Throw in a sinister AI presence and a half-dozen lies and hidden agendas and we have a fucking party.

Wendig wrote a game-changing apoc epic that deserves its comparisons to THE STAND. It's audacious in its ambition and it works. The science is spot-on (and I know my shit in this department.) The characters are well-drawn, interesting, and flawed in ways that let them carry you along on their journey. Yeah, Shanna gets annoying but it's that characteristic that saves lives at the end. Dr. Benji is my favorite kind of reluctant hero. The guy who doesn't want to be there but has the skills and integrity that gives him no choice. Noble as fuck. Beautiful doomed Arav. And O, M, G, aging rocker Pete Corley and his RV in that critical closing scene. It gives just desserts to a horrifying villain who truly deserves what happens to him. We recognize these characters in many shows and books: Rick and the preacher in The Walking Dead, Frannie and Stu in The Stand, and so on. They are us.

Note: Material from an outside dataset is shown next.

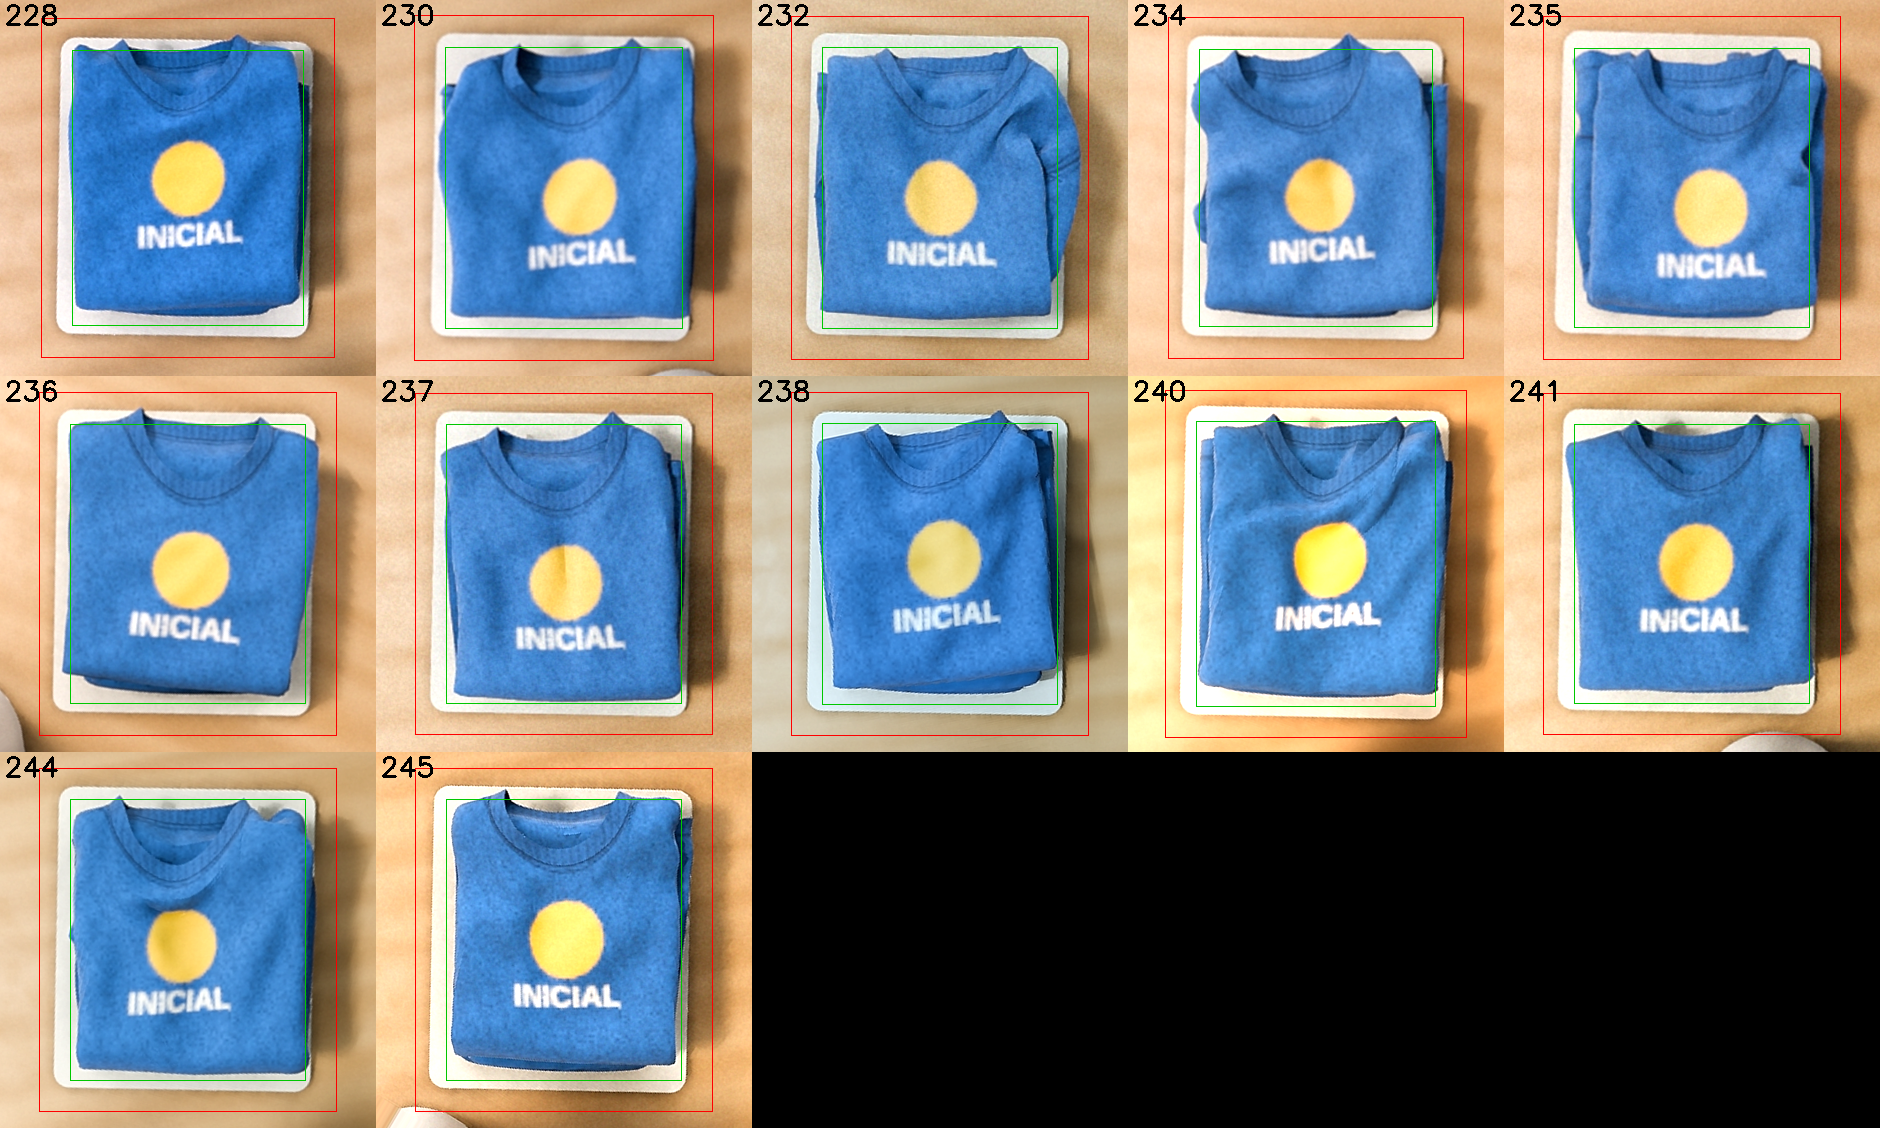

And then we have Black Swan. I won't give up any spoilers but, trust me, even Randall Flagg would throw up his hands and said, "No Bruh, I'm good. Keep me out of this one."

So.

If you are in the mood for a book that breaks the mold of 65K words and out. One that takes its time developing characters and explaining and exploring science, with lush well-presented settings while it's, you know, describing the end of the fucking world, then WANDERERS is for you.

Black Swan has already predicted that you'll like it. And you don't want to disappoint Black Swan, do you?

Here, you look like you need a Kleenex. Take the box. No, I'm good.